Both research and experiments show that heterostructure materials have the effect of simultaneously increasing the toughness of metal materials. The material with the harmonic structure (the distribution of alloy elements and tissues shows harmonic distribution characteristics) is used as a special heterostructure material, and has the effect of increasing the toughness of metal. The strength of the harmonic TC4 titanium alloy (Ti-6 Al-4V) was increased from 1050 MPa to 1431 MPa of the conventional structure TC4 and maintained an elongation of 4.5%, as prepared by powder metallurgy techniques. Metallic Mo element, which is a typical beta-stability element of titanium alloy, is often added to titanium alloys to adjust the microstructure and mechanical properties of the titanium alloy. Mo element is added to 40% of the high-strength titanium alloy mainly used at present. However, most titanium alloys have significantly reduced ductility and toughness after increased strength. The strength of the Ti-Mo binary alloy reported at present is rarely more than 800 MPa, and the elongation after fracture is not more than 10 percent, namely the strength is improved at the cost of plastic toughness. At present, the research on the high-strength high-toughness titanium alloy is still an important content and direction of the development of the titanium alloy, and has important social significance and economic value for the long-term safe service of the titanium alloy and the expansion of the application field of the titanium alloy.
Disclosure of Invention
The invention takes a Ti-Mo alloy system as an object, and adopts a powder metallurgy combined heat treatment method to obtain the Ti-Mo alloy system with ultrahigh strength and good toughness by designing and controlling the content of metallic element Mo in the alloy system.
Object of the Invention
The invention aims to provide a Ti-Mo alloy structural material with ultrahigh strength and good toughness, and the components of the Ti-Mo alloy structural material can be expressed by the following formula: aTi-bMo. Wherein the Ti and Mo content (wt.%) varies in the range: a: 80-95 percent; b: 5-20, and the balance of unavoidable impurities contained in raw materials, wherein elements and tissues of the unavoidable impurities show harmonic distribution.

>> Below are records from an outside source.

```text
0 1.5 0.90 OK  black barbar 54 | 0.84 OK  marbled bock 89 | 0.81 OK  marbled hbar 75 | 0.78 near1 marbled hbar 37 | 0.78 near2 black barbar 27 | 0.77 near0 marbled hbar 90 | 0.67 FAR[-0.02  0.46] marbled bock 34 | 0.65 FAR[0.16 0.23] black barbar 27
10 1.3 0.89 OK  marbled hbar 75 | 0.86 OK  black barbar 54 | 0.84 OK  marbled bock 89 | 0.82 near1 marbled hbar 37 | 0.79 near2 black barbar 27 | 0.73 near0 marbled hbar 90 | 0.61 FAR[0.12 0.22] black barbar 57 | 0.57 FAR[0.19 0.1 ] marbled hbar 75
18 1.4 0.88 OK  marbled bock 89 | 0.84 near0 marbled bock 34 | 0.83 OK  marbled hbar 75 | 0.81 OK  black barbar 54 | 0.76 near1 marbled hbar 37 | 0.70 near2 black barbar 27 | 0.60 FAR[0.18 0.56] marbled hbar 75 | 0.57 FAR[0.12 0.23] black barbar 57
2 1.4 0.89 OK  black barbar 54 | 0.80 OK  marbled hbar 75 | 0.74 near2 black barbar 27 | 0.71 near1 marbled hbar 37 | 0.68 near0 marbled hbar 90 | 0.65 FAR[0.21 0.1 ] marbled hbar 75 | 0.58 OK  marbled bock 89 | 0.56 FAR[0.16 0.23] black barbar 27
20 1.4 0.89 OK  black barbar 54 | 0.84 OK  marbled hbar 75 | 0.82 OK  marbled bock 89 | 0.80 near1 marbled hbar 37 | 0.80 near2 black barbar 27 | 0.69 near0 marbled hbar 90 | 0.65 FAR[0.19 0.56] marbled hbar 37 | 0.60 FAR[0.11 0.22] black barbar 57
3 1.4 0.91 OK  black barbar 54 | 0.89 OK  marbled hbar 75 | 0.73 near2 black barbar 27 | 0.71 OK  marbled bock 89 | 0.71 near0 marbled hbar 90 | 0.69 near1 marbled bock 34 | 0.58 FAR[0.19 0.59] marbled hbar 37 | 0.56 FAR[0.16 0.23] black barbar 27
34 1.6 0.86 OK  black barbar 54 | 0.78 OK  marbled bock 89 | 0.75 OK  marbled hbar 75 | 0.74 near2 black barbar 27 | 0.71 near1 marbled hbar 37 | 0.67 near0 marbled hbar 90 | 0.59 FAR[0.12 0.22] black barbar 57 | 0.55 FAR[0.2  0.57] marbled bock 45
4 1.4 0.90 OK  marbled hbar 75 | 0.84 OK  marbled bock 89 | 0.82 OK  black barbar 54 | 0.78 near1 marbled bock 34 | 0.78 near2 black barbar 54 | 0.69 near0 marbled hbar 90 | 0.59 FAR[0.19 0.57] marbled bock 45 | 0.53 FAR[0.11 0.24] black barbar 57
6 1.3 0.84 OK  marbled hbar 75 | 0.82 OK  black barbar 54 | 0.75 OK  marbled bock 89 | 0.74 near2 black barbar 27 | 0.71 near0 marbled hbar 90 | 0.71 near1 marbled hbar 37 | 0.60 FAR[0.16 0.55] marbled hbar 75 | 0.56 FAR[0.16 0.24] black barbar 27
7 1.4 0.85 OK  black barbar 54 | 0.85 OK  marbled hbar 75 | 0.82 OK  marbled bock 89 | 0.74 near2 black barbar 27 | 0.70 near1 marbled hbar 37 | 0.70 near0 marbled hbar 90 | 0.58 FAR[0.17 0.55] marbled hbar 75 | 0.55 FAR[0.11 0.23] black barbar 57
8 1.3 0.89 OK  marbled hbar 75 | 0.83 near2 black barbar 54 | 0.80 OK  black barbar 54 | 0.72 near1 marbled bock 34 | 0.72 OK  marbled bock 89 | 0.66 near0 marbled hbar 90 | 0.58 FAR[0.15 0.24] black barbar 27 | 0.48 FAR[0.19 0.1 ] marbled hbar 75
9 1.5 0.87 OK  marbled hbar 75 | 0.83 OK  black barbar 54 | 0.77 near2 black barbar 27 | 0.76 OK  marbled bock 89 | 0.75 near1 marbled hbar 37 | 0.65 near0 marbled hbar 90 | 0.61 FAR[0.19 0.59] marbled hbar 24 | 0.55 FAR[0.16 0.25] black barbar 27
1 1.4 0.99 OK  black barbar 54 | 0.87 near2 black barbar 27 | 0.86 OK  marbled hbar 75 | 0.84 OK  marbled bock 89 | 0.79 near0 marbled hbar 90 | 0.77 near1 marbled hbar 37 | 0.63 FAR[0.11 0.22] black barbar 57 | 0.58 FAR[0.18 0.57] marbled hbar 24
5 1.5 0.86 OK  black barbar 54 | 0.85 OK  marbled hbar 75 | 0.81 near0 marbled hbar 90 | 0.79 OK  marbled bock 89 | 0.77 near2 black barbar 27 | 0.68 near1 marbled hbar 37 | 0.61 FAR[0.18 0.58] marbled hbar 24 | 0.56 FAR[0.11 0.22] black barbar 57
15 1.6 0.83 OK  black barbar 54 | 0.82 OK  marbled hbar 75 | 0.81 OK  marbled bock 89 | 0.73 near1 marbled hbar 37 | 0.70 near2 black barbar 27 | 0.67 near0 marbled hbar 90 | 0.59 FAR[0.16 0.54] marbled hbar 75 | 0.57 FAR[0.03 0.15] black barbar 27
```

The invention aims at realizing the following scheme:
The method for preparing the alloy by adopting powder metallurgy combined heat treatment comprises the following steps: the high purity Ti powder (99.99 wt%) and Mo powder (99.5 wt%) are mixed thoroughly according to a certain proportion. The uniformly mixed powder is pre-pressed on a 30 ton cold press for 5 minutes to form a blank, and then transferred to a vacuum hot pressing device for hot pressing sintering, wherein the hot pressing process is 850 ℃,60 MPa and the pressure maintaining time is 3 minutes. And hot-pressing to obtain a sintered cylinder. The sintered body cylinder was subjected to a thermal diffusion treatment in an argon atmosphere at 900 ℃ for 8 hours. Finally, aging treatment is carried out at 500 ℃ for 4 hours. All previous operations were performed under vacuum or under argon. And (3) peeling and surface grinding the surface of the annealed/aged alloy sample to obtain a Ti-Mo alloy sample with a harmonic structure. And detecting the mechanical properties of the alloy. The room temperature mechanical properties of the alloy of the invention are: tensile strength R m: 1000-1400 MPa, yield strength R r0.2: 850-1100 MPa, elongation A: 5-10%, strong plastic product U T: 6000 to 12000 MPa percent.
The room temperature uniaxial tensile test was performed on a tensile tester at the tensile rate of: 5X 10 -4s-1. And the length change of the sample during the stretching process is tracked and measured by an extensometer.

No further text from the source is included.